Denmark plans to shorten Master’s degrees to save money 

Next week, the government will present a plan to cut costs for some Master’s degree programmes by lopping off the second and final year, newspaper Politiken reports. But both labour unions and industry representatives worry it risks turning out under-prepared graduates. 

The changes would affect half of all master’s students in Denmark, according to Politiken, and 70 percent of students in humanities and social sciences.The intent is to funnel the savings into “medium-term professional courses” including nursing, teaching, and social work.

“We are very concerned that university education will be degraded,” says Sara Vergo, chairman of the trade union Djøf, which represents students and workers in “social sciences, business and law.”  

READ MORE: How to save money as a student in Denmark

Denmark pushes for more sanctions against Russia 

Foreign minister Jeppe Kofod says he and his EU counterparts from other countries have agreed to further ramp up sanctions against Russia for its invasion of Ukraine. 

Likely targets are tightening restrictions against Russian oligarchs and imposing sanctions on Russian exports that are vital to the economy and military industry, Kofod tells newswire Ritzau. 

“These are sanctions that hit Putin’s regime and the people around him,” he added. 

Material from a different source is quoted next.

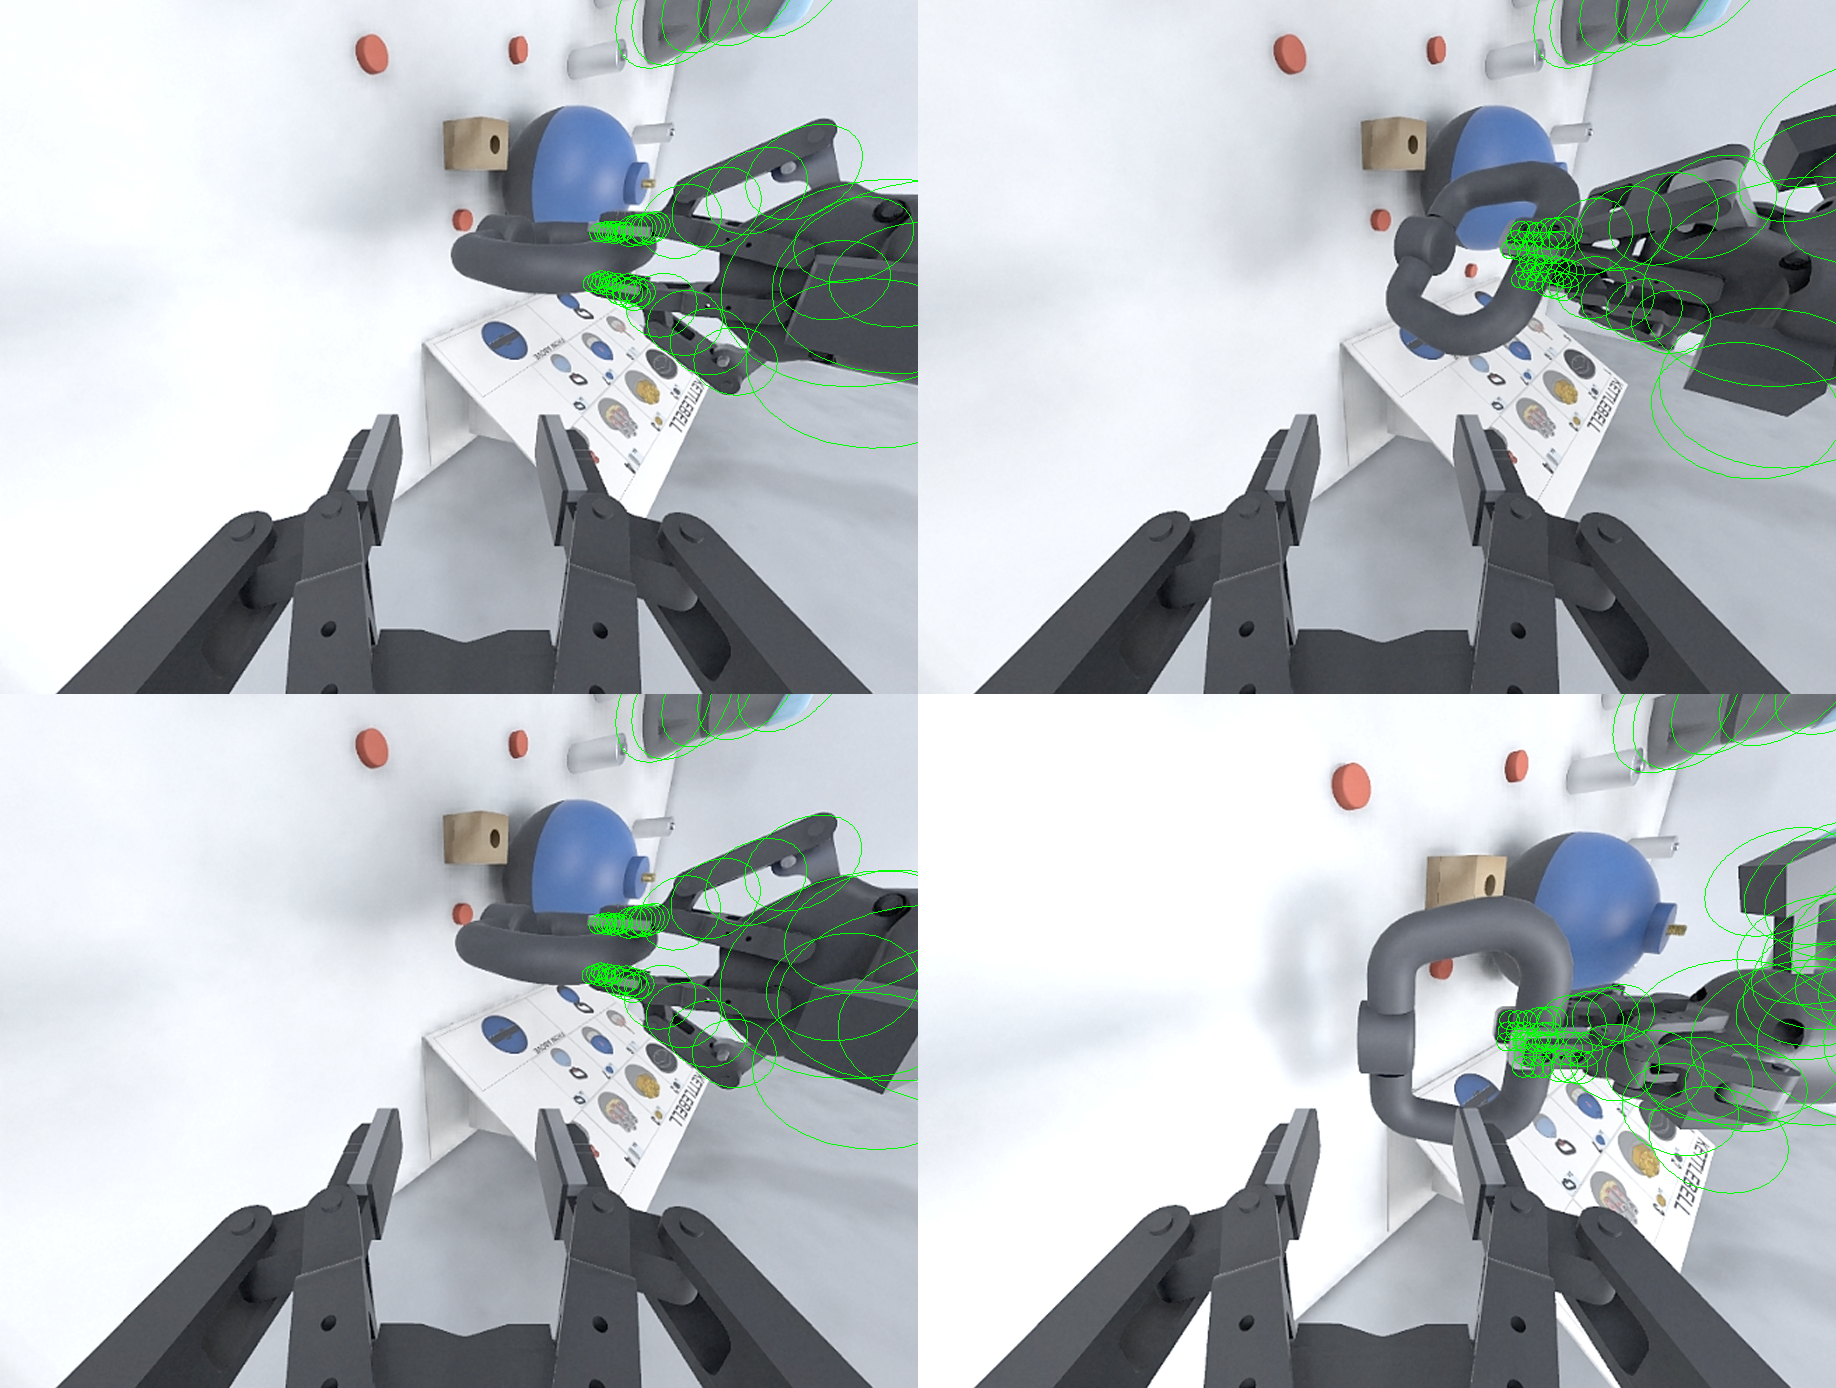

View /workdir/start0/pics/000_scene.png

The European Commission’s foreign affairs chief told Reuters that the new sanctions will be designed to target “more relevant sectors of the Russian economy and continue to target individuals responsible for the war of aggression against Ukraine.” 

The EU’s foreign ministers will convene again in mid-October to finalise the new sanctions package. 

READ MORE: 10 ways EU countries aim to cut energy bills and avoid blackouts this winter 

Tire-kicking reveals deficiencies in Danish Armed Forces 

On Wednesday, defence minister Morten Bødskov outlined the results of an investigation into the facilities and equipment of the Danish Armed Forces — and both have been found lacking. 

“We need billions of investment just to continue the current defence,” Bødskov said at a press conference. 

A correspondent for broadcaster DR wrote that the audit confirms what many in defence have reported for years — mouldy barracks and “hopelessly old IT equipment.”